And, oh; I promise by the end of this blog you will have a huge surprise, so don't stop reading until you get to the end because you won't want to miss a huge announcement Robby, Caylen, and I have.  When I say, huge, I mean it.

Okay!  I can't wait to spill the beans until the end.  LACA NOLA TALENT GROUP is officially moving on up.  How?  We signed our lease today for our LOS ANGELES office for our talent agency.  You'll never guess where?  It is really an awesome location, or at least we think it is as it is right next door to the SAG OFFICE on Wilshire Boulevard smack dab in the middle of "Miracle Row."  Our new address is

5670 Wilshire Boulevard
Floor 18, Suite !825
Los Angeles, CA  90036

We have a receptionist, meeting rooms, board room, refreshment area etc.

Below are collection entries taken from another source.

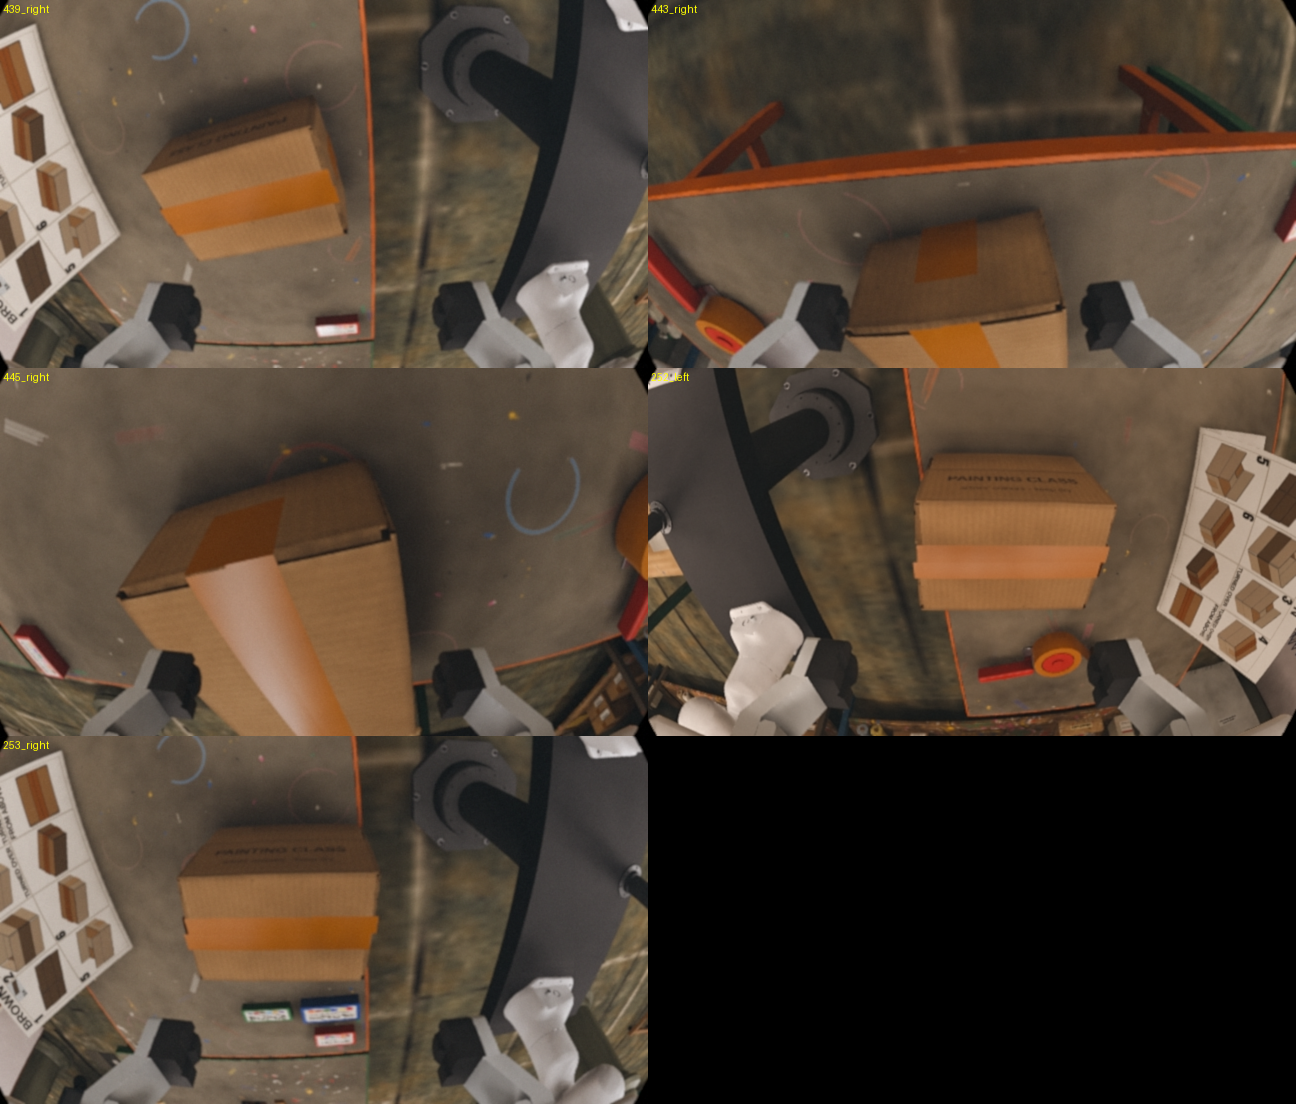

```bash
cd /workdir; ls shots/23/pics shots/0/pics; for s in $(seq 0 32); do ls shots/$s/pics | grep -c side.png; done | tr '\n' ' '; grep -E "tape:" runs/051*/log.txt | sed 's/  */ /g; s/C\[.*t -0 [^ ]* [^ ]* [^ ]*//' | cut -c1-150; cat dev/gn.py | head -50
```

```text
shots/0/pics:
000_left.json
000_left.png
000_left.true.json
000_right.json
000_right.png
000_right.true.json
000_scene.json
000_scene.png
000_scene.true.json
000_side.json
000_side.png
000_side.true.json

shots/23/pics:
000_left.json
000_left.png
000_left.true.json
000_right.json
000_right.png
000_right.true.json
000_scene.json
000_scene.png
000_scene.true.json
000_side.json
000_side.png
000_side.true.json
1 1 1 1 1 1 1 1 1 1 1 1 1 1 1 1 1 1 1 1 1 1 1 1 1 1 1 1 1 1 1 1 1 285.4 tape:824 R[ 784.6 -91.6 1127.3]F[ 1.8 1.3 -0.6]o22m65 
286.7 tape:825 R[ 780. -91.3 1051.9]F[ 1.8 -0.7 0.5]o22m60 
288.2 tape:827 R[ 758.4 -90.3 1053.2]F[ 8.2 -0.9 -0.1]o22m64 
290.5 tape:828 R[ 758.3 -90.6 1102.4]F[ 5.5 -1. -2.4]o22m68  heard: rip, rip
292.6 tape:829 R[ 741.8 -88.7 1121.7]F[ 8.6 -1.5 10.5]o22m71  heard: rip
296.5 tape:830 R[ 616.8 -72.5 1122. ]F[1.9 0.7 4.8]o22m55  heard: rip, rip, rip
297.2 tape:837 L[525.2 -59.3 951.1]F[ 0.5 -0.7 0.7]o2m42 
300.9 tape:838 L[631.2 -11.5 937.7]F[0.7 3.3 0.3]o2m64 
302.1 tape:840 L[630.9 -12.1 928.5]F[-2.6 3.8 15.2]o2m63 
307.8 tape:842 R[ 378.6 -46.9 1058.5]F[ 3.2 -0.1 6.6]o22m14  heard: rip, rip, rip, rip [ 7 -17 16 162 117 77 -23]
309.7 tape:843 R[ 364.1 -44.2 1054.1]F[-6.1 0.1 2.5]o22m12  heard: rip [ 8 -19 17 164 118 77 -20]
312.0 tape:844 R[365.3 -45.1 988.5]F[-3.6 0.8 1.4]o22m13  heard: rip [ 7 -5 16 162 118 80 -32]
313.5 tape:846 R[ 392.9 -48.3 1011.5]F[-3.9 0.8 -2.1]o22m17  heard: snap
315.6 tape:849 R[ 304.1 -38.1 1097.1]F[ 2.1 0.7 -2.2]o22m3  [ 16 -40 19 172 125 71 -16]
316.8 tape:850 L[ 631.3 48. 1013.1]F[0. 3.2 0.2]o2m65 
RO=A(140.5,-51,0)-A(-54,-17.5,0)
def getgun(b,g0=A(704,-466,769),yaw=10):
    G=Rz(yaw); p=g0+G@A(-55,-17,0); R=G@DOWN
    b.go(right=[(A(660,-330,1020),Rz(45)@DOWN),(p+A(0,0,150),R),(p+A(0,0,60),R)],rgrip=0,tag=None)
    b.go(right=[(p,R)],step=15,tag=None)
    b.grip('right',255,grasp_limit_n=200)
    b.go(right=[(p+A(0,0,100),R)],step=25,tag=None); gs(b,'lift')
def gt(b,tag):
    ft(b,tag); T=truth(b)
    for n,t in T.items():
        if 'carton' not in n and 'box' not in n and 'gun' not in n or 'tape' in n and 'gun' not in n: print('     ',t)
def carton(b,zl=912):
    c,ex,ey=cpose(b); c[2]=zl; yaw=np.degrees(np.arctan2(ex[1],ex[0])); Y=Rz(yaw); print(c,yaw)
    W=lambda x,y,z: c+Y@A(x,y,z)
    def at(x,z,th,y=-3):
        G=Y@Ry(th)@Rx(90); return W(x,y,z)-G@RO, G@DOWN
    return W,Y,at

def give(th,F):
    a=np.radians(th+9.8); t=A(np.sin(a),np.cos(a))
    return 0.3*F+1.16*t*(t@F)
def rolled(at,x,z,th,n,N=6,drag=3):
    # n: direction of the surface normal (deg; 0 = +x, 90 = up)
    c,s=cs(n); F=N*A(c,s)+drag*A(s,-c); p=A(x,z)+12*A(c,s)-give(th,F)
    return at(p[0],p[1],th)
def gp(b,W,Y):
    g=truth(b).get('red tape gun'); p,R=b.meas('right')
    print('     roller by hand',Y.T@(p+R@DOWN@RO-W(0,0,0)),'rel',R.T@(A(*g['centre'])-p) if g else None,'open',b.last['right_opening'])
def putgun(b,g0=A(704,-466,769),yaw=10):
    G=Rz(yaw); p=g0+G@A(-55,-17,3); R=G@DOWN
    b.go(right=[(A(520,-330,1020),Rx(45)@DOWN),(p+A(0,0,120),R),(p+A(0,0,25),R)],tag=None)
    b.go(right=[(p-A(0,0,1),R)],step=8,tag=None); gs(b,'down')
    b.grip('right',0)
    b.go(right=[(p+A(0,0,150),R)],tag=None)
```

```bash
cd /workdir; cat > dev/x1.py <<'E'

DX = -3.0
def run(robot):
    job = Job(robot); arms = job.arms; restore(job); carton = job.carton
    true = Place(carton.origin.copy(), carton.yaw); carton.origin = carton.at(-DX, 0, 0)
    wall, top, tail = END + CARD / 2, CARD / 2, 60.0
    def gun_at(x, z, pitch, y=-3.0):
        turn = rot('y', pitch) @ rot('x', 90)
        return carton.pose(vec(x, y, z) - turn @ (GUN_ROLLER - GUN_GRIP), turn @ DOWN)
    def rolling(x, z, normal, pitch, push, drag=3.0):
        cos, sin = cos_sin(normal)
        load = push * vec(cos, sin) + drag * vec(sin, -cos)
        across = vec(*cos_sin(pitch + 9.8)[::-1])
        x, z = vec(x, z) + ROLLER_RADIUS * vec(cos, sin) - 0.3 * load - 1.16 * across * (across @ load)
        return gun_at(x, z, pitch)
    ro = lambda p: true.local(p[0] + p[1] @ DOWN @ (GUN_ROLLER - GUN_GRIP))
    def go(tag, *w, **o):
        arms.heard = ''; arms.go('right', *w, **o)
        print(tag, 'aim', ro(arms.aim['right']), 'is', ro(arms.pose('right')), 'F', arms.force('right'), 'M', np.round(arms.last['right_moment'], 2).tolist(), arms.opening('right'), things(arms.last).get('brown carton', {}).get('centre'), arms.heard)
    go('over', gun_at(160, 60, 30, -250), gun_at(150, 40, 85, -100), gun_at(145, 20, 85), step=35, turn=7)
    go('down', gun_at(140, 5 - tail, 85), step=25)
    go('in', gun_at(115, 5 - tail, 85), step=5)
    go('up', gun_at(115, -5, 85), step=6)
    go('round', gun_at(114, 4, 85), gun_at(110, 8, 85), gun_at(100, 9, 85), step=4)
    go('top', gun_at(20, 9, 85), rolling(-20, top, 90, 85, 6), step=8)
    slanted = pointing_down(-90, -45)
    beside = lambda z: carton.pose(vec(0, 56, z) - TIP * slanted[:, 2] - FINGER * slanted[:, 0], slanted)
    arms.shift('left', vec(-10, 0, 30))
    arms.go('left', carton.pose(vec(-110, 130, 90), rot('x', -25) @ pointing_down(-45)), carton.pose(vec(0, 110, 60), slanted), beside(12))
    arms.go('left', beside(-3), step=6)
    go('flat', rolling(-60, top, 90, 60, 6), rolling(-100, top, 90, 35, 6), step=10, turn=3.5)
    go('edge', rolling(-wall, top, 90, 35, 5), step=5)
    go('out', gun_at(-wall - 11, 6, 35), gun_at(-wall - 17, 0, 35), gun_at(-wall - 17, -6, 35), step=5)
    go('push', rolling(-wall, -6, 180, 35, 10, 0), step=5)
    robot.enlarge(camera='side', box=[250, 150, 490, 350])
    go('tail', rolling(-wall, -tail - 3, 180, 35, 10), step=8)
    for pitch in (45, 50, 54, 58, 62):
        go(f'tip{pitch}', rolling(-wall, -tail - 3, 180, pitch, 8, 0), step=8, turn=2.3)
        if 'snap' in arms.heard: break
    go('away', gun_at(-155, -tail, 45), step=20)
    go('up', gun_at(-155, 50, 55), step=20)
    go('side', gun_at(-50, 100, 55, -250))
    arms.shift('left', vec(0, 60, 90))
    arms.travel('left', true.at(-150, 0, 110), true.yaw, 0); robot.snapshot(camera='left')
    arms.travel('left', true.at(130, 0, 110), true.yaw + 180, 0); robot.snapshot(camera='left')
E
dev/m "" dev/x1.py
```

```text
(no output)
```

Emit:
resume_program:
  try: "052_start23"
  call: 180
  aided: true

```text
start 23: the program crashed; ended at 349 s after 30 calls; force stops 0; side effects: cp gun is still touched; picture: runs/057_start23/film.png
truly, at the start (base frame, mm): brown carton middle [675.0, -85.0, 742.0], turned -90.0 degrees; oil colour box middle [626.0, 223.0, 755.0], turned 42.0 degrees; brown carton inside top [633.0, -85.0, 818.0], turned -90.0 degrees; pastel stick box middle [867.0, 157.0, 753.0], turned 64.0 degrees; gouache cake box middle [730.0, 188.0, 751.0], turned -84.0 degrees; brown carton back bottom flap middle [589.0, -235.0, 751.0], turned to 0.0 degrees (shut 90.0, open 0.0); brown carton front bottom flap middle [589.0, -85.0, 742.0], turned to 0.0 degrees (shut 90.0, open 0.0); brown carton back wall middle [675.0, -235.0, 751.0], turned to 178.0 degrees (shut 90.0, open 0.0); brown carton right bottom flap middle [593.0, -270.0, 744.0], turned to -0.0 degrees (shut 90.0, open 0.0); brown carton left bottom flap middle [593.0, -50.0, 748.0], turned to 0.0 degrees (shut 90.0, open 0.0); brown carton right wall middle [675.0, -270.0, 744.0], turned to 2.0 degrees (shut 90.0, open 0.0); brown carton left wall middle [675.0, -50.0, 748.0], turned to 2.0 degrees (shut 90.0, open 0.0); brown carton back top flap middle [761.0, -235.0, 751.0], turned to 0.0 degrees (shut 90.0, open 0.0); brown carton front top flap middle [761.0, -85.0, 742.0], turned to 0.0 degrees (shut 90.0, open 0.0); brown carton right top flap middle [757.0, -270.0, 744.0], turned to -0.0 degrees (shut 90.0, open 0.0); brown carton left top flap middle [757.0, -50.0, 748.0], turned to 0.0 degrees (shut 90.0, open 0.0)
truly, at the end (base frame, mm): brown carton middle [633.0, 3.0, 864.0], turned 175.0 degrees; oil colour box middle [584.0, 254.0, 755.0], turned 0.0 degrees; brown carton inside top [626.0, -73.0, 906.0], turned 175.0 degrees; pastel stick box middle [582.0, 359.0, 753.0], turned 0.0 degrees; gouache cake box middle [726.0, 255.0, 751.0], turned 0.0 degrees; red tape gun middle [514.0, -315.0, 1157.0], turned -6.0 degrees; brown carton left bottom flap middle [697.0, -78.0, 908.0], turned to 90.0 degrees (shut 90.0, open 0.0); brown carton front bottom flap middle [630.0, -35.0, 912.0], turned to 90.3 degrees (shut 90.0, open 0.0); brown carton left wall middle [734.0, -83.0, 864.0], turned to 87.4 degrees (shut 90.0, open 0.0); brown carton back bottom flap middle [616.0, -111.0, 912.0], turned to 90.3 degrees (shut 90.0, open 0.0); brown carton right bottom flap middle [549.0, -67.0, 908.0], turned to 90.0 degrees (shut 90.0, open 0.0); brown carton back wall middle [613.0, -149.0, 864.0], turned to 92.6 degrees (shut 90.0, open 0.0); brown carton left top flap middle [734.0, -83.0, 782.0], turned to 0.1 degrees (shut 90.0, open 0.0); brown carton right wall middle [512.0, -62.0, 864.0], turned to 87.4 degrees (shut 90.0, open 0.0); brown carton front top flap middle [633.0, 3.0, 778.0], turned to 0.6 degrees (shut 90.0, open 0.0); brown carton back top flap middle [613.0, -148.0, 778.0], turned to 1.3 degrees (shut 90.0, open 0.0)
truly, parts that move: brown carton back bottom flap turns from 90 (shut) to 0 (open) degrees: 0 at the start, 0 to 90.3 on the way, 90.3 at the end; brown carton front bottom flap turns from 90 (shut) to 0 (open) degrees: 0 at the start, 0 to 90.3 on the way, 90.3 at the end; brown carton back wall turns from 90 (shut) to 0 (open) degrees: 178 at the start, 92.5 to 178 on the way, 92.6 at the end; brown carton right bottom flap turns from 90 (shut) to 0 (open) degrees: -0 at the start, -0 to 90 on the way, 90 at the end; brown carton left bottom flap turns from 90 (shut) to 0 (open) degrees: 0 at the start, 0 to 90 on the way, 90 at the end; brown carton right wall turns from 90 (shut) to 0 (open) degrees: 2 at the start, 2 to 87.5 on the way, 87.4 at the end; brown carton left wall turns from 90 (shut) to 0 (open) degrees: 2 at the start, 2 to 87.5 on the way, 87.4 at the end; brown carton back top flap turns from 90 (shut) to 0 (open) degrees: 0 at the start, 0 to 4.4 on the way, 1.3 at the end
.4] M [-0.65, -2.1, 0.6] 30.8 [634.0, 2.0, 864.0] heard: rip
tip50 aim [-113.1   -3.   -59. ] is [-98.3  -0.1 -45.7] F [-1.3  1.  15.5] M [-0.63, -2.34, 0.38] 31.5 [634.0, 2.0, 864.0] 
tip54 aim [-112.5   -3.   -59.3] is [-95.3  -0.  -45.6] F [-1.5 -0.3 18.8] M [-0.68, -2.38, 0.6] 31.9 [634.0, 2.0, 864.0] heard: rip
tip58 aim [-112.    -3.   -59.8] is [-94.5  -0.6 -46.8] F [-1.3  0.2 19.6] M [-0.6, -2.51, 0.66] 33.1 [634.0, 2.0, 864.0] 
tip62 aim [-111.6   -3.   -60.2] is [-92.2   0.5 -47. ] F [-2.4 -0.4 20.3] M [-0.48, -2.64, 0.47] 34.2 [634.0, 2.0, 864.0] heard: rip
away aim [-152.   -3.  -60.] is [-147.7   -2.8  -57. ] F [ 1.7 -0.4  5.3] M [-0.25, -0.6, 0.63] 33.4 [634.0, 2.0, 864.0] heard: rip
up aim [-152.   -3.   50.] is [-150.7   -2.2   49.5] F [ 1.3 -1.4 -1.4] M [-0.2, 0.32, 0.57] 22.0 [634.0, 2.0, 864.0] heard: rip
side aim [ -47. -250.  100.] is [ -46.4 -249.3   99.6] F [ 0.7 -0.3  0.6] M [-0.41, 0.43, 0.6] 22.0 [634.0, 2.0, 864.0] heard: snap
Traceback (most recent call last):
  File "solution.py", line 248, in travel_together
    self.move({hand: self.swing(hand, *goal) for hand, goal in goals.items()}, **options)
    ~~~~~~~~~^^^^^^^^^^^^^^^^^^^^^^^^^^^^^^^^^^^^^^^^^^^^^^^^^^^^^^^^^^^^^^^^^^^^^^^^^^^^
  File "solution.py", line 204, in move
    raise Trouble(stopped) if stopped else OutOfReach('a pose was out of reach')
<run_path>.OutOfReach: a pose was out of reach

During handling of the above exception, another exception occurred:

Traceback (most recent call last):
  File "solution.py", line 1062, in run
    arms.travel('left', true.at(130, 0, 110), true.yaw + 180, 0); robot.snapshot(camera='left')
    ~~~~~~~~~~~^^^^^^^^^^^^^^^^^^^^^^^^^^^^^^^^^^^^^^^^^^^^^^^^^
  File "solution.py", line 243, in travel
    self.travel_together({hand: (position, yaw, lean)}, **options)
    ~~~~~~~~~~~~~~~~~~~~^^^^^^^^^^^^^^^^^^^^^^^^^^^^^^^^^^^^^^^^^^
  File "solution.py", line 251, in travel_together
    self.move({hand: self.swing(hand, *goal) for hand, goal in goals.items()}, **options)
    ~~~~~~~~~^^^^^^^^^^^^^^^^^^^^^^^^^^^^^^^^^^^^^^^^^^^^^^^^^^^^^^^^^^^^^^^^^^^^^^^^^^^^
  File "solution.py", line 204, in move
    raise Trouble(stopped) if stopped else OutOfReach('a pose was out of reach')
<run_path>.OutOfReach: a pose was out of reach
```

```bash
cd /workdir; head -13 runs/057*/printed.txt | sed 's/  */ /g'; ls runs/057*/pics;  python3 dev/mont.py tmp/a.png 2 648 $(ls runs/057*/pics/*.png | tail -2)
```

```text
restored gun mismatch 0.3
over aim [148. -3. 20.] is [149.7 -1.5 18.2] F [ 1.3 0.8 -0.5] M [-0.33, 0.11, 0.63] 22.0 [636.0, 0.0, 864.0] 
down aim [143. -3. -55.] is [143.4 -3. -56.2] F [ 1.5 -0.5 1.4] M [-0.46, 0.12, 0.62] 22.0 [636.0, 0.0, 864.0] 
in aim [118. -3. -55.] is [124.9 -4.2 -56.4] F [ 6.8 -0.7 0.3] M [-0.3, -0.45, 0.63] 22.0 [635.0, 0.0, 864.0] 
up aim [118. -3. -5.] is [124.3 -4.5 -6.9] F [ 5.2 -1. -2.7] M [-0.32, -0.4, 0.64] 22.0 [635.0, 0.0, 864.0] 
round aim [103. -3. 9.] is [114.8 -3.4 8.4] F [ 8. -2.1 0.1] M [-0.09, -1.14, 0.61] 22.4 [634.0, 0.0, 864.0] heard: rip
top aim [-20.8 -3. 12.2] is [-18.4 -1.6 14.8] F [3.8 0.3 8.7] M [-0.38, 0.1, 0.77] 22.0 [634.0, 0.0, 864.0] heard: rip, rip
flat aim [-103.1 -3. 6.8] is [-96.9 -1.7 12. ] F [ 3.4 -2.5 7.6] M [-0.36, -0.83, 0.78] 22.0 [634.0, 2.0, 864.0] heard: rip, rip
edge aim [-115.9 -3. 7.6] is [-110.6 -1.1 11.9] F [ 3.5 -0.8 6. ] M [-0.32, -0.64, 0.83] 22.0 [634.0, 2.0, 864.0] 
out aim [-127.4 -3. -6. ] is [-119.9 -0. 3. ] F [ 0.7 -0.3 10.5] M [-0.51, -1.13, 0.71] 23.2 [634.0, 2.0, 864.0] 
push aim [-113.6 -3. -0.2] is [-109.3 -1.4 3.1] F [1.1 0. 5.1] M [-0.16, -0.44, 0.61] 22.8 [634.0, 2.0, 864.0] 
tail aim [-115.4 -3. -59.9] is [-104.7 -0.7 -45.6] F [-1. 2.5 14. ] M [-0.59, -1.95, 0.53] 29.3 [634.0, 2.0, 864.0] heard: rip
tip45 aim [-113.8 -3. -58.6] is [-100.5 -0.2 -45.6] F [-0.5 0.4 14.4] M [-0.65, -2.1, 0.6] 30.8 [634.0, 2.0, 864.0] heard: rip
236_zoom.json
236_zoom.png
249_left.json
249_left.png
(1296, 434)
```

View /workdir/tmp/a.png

The news gets even better.  LACA NOLA TALENT GROUP has also applied to become a licensed agent for the state of California and applying for SAG/AFTRA FRANCHISE STATUS.  Whoopie!!!  Hollywood here we come.  The good news is we are ahead of schedule on establishing our LOS ANGELES office. That is how fast we are growing.  So, if you stepped on this elevator ride with us in October, we promised you we would be establishing ourselves in the Los Angeles market within the first year.  But after visiting so many casting offices, making all of the connections with the Los Angeles casting directors, they said, "We want you here."  Actually, they wanted us here now, so guess what?  We aim to please.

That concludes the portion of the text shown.